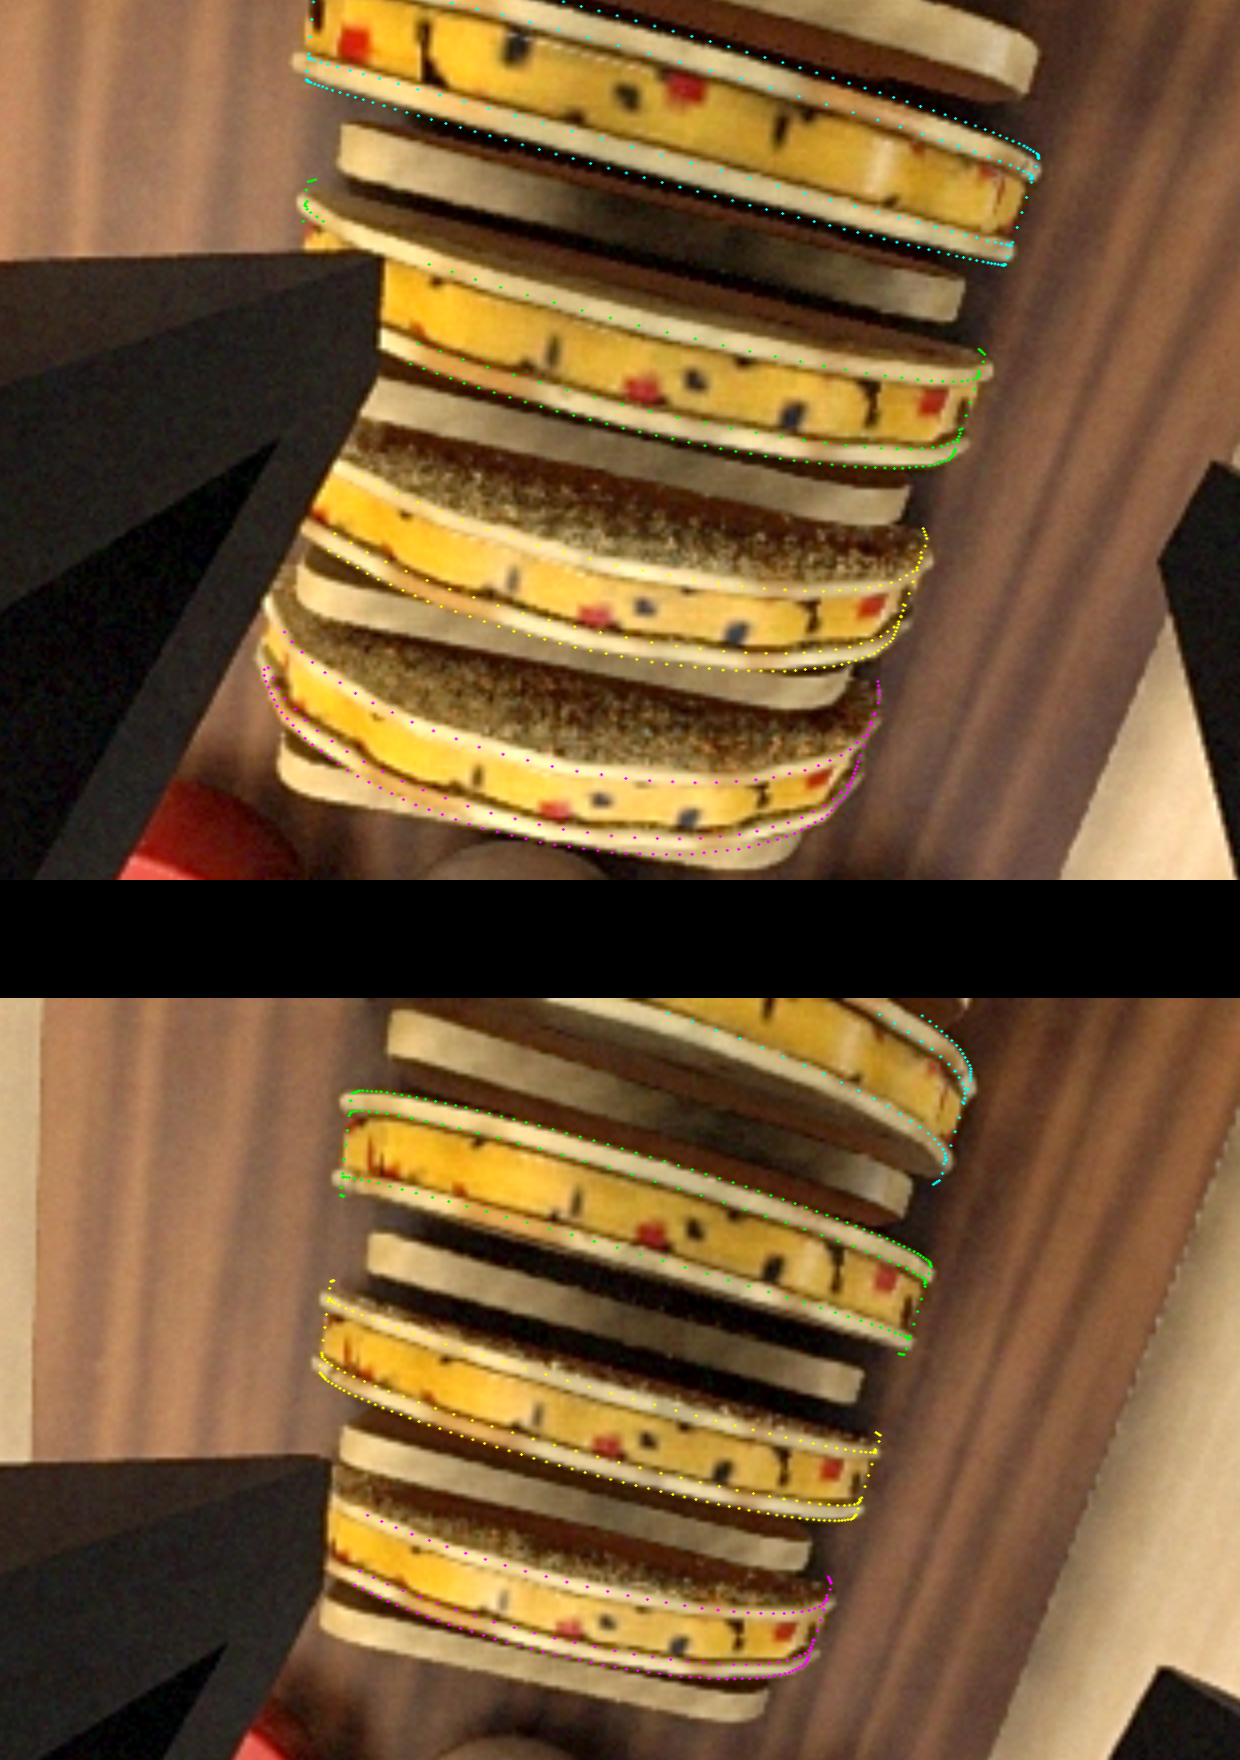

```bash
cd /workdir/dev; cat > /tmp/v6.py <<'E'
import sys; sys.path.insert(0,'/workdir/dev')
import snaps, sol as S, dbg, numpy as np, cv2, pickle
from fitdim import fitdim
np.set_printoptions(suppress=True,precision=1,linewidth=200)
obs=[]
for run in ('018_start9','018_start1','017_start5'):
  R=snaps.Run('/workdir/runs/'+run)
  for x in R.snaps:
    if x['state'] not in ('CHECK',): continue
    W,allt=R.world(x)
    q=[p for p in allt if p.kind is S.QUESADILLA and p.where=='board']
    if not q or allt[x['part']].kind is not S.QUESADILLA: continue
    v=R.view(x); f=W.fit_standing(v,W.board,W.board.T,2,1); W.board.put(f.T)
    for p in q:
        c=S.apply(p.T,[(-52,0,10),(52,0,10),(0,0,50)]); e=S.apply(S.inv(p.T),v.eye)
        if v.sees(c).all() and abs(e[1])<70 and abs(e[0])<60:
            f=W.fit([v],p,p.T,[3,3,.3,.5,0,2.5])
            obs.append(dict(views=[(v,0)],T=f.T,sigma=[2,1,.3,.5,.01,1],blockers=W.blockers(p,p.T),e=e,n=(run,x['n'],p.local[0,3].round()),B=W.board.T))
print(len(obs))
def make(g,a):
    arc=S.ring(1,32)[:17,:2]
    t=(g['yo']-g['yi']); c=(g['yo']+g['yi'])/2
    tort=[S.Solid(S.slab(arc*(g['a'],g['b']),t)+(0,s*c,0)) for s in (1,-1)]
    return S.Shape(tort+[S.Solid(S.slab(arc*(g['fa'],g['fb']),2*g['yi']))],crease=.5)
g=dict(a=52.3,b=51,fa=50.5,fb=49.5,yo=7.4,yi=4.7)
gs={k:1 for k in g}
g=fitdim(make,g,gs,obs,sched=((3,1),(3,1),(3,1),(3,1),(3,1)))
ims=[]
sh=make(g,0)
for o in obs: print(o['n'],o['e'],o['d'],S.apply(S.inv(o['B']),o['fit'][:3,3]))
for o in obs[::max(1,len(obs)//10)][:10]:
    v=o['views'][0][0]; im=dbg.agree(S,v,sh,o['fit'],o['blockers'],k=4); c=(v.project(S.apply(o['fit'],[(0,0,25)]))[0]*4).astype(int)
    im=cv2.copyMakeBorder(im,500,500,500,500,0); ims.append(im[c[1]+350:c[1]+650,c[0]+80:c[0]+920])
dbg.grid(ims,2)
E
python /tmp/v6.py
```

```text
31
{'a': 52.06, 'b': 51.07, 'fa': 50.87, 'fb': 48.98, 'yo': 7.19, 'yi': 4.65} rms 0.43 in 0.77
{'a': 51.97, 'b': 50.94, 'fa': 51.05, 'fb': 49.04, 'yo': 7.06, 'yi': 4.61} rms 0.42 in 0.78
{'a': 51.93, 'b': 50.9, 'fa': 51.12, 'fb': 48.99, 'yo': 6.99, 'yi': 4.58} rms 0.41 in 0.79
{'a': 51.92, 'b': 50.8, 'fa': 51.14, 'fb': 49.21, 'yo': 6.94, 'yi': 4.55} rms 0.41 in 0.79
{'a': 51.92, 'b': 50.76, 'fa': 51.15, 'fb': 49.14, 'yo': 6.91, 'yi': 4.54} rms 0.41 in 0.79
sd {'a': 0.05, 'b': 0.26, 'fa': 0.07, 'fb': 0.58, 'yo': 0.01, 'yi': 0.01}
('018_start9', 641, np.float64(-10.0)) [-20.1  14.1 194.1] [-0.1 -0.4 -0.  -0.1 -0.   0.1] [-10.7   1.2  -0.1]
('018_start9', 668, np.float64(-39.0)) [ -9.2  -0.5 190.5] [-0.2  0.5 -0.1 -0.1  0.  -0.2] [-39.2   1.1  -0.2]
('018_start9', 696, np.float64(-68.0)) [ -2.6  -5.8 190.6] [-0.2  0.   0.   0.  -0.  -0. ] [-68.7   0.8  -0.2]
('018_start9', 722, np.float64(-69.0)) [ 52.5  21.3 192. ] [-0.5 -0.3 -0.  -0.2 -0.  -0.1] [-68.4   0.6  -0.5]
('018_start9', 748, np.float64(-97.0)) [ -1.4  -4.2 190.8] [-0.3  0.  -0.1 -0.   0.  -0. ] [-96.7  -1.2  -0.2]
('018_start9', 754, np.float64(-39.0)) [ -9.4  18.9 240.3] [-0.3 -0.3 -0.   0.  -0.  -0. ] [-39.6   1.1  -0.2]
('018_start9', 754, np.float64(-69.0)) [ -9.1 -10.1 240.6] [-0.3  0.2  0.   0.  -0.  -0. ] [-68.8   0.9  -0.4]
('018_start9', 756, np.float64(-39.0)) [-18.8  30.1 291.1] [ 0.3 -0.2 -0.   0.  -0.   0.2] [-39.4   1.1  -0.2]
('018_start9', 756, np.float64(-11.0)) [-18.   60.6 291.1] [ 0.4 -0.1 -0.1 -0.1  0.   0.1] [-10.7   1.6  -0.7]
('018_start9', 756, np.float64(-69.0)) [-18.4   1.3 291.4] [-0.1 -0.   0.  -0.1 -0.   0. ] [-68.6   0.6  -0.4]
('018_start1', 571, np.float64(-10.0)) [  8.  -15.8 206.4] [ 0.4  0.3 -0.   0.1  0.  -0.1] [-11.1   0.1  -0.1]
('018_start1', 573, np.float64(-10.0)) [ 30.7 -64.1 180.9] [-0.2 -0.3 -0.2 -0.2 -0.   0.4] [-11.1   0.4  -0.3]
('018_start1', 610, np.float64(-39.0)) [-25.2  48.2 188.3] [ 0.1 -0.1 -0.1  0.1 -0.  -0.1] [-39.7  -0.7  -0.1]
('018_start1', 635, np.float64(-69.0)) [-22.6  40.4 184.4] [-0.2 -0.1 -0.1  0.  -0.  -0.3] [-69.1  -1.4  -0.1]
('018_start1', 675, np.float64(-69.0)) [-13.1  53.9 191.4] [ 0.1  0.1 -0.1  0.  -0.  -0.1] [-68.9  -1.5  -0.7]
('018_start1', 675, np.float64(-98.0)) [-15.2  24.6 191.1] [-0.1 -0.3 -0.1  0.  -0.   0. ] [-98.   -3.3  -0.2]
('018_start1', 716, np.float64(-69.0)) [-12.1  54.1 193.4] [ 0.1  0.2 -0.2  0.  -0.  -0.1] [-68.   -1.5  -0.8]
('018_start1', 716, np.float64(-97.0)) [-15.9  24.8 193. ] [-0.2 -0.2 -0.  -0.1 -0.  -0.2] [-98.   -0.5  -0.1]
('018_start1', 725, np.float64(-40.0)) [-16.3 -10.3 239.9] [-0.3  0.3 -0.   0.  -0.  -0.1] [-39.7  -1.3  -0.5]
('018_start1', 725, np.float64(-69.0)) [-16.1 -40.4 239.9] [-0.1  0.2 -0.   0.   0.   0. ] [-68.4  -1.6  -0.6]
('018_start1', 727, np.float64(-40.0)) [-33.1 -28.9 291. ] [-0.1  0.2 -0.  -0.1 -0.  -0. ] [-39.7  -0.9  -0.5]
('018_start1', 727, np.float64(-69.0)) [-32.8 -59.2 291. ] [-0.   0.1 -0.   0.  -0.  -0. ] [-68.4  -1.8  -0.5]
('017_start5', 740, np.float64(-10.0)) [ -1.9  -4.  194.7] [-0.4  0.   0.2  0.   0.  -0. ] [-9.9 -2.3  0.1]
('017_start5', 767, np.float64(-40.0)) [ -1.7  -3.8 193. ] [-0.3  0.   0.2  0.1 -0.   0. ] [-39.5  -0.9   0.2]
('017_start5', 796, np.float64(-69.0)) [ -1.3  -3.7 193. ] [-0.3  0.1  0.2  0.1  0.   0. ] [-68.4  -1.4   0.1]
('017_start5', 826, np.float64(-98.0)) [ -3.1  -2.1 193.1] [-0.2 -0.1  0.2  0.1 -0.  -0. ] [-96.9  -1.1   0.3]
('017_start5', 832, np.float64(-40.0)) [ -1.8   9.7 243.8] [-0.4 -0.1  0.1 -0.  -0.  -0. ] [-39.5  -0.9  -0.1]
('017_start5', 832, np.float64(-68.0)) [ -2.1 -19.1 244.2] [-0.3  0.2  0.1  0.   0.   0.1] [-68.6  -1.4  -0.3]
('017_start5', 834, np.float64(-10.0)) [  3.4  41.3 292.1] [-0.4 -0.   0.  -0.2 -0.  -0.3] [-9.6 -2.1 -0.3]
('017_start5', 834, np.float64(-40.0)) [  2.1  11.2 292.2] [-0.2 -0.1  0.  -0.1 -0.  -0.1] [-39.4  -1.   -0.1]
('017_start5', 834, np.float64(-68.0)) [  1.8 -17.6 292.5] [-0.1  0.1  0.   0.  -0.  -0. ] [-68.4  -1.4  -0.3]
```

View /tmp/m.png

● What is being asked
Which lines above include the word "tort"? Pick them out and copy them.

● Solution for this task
    tort=[S.Solid(S.slab(arc*(g['a'],g['b']),t)+(0,s*c,0)) for s in (1,-1)]
    return S.Shape(tort+[S.Solid(S.slab(arc*(g['fa'],g['fb']),2*g['yi']))],crease=.5)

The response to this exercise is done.